School board chairman Keith Sutton said Saturday that school administrators are budgeting $2.375 million into the 2013-14 school year budget to keep the guards year-round.

“This gives us some sort of a security presence at all our elementary schools,” Sutton said.

The additional security is the result of a districtwide review that was launched after a gunman killed 20 children and six school staff members last month at Sandy Hook Elementary School in Connecticut. An update on the school security review will be given to the school board Tuesday.

Following the Connecticut school massacre, school districts nationally have been debating what to do with elementary schools, which typically don’t have security guards.

Wake, like most school districts, only has armed law enforcement personnel, called school resource officers, at high schools and middle schools. These officers are jointly paid for by the school district and the law-enforcement agencies.
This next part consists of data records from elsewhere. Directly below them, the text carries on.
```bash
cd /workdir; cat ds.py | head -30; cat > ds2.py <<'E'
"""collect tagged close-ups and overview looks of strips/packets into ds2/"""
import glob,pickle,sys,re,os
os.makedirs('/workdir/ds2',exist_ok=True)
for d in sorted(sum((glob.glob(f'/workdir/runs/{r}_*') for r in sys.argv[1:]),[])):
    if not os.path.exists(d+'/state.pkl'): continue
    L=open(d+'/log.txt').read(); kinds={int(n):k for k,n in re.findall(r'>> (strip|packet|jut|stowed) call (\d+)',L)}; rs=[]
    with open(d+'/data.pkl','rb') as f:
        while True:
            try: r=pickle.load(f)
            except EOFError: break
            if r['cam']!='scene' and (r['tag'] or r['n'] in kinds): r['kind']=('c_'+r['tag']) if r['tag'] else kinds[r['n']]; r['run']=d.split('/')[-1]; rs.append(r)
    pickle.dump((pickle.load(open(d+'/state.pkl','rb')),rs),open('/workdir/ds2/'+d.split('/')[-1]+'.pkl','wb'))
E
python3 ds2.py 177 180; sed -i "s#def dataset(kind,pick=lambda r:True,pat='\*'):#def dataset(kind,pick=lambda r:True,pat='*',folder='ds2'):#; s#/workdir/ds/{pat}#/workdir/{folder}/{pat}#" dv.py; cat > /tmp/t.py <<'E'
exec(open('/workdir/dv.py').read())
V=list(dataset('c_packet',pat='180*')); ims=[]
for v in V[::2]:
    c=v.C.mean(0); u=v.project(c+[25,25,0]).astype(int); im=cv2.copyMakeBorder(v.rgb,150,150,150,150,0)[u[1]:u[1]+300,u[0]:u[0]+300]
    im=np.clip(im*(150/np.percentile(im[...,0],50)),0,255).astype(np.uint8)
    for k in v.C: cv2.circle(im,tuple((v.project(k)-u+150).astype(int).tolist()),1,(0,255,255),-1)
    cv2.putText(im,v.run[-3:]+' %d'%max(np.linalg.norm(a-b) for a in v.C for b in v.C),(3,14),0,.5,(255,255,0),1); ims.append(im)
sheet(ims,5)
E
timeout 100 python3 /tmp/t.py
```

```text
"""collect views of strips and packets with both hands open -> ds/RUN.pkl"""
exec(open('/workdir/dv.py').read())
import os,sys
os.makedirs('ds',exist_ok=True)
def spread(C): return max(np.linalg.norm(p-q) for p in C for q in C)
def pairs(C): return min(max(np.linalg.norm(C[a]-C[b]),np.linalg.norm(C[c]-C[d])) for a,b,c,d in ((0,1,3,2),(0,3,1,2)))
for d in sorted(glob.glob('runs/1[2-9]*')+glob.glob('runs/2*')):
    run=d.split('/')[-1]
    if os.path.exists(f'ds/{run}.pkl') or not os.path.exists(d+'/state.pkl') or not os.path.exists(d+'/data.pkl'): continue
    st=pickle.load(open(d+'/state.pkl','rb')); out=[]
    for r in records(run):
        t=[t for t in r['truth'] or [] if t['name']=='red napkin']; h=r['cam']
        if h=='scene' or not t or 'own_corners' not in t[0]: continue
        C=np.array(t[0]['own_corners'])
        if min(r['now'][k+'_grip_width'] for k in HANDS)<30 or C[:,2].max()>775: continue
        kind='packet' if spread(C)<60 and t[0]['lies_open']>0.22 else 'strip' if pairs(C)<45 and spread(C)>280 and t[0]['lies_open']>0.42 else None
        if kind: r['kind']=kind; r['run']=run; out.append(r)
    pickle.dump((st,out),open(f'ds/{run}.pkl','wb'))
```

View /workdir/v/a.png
A handful of Wake elementary schools, mostly magnet schools in Southeast Raleigh, already have an unarmed private security guard assigned to them. Based on the review, Sutton said school staff recommended that all the elementary schools have this same level of security.

The National Rifle Association has called for an armed guard at every elementary school following the Connecticut shooting. Wake isn’t going that far.

“They aren’t trained law enforcement,” Sutton said of the private guards. “They aren’t armed. They’re a different sort of deal. But I think they can be effective.”

School security staff are recommended contracting with Allied Barton Security, which already provides security at all the high schools and the district’s headquarters in Cary. Those high school guards work with the school resource officers and patrol the parking lots.

The new guards would begin at the elementary schools March 1. Sutton said they need to give Allied Barton time to hire the additional staff.

The decision to place the guards at elementary schools was criticized by Jason Langberg, an attorney for Advocates for Children’s Services, a project of Legal Aid of N.C. Langberg, who represents students facing suspensions and criminal charges, called it a political gesture and said there’s no proof that the extra security will work.

“I guess it’s time to start treating our elementary school students as criminals,” he said.